Total GC time on FormulaEvaluationActions.EvaluateAndApplyChanges.
Before: 26.4s
After: 24.8s
No benchmark score change measured.
Bug: 8788501
Change-Id: I90000305e93fd492a8ef5a06ec9620d830eaf90d
diff --git a/runtime/gc/heap.cc b/runtime/gc/heap.cc
index 02e7e3f..ff4b4ce 100644
--- a/runtime/gc/heap.cc
+++ b/runtime/gc/heap.cc
@@ -658,9 +658,9 @@
// Dump cumulative loggers for each GC type.
uint64_t total_paused_time = 0;
for (const auto& collector : garbage_collectors_) {
- CumulativeLogger& logger = collector->GetCumulativeTimings();
+ const CumulativeLogger& logger = collector->GetCumulativeTimings();
if (logger.GetTotalNs() != 0) {
- os << Dumpable<CumulativeLogger>(logger);
+ os << ConstDumpable<CumulativeLogger>(logger);
const uint64_t total_ns = logger.GetTotalNs();
const uint64_t total_pause_ns = collector->GetTotalPausedTimeNs();
double seconds = NsToMs(logger.GetTotalNs()) / 1000.0;
@@ -1440,7 +1440,7 @@
// Can't call into java code with all threads suspended.

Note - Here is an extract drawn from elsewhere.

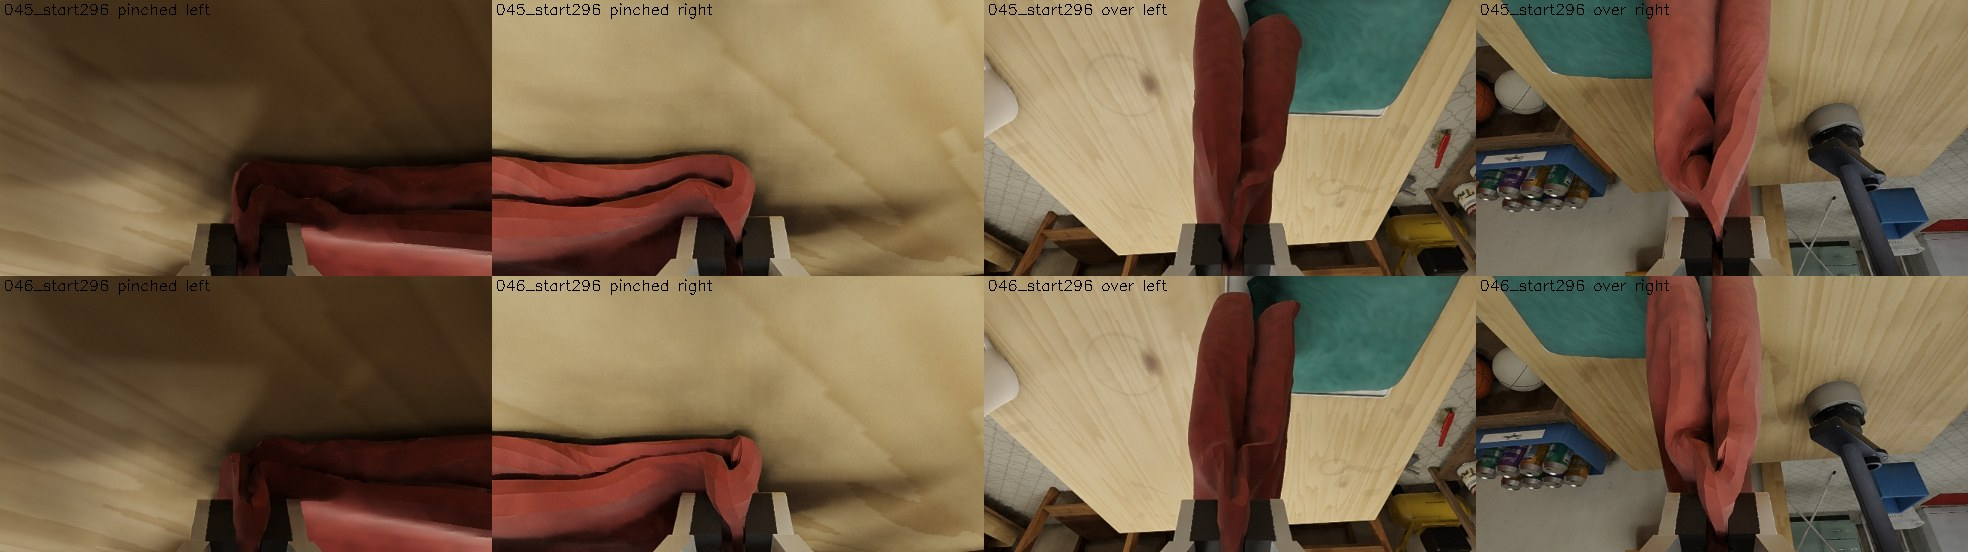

EnqueueClearedReferences();
uint64_t duration = NanoTime() - start_time;
- GrowForUtilization(collector::kGcTypeFull, duration);
+ GrowForUtilization(semi_space_collector_);
FinishGC(self, collector::kGcTypeFull);
int32_t after_size = GetTotalMemory();
int32_t delta_size = before_size - after_size;
@@ -1821,13 +1821,7 @@
gc_type = collector::kGcTypeFull;
} else if (current_allocator_ == kAllocatorTypeRosAlloc ||
current_allocator_ == kAllocatorTypeDlMalloc) {
- for (const auto& cur_collector : garbage_collectors_) {
- if (cur_collector->GetCollectorType() == collector_type_ &&
- cur_collector->GetGcType() == gc_type) {
- collector = cur_collector;
- break;
- }
- }
+ collector = FindCollectorByGcType(gc_type);
} else {
LOG(FATAL) << "Invalid current allocator " << current_allocator_;
}
@@ -1838,14 +1832,14 @@
if (!clear_soft_references) {
clear_soft_references = gc_type != collector::kGcTypeSticky; // TODO: GSS?
}
- collector->Run(gc_cause, clear_soft_references || Runtime::Current()->IsZygote());
+ collector->Run(gc_cause, clear_soft_references || runtime->IsZygote());
total_objects_freed_ever_ += collector->GetFreedObjects();
total_bytes_freed_ever_ += collector->GetFreedBytes();
RequestHeapTrim();
// Enqueue cleared references.
EnqueueClearedReferences();
// Grow the heap so that we know when to perform the next GC.
- GrowForUtilization(gc_type, collector->GetDurationNs());
+ GrowForUtilization(collector);
if (CareAboutPauseTimes()) {
const size_t duration = collector->GetDurationNs();
std::vector<uint64_t> pauses = collector->GetPauseTimes();
@@ -1874,9 +1868,7 @@
<< percent_free << "% free, " << PrettySize(current_heap_size) << "/"
<< PrettySize(total_memory) << ", " << "paused " << pause_string.str()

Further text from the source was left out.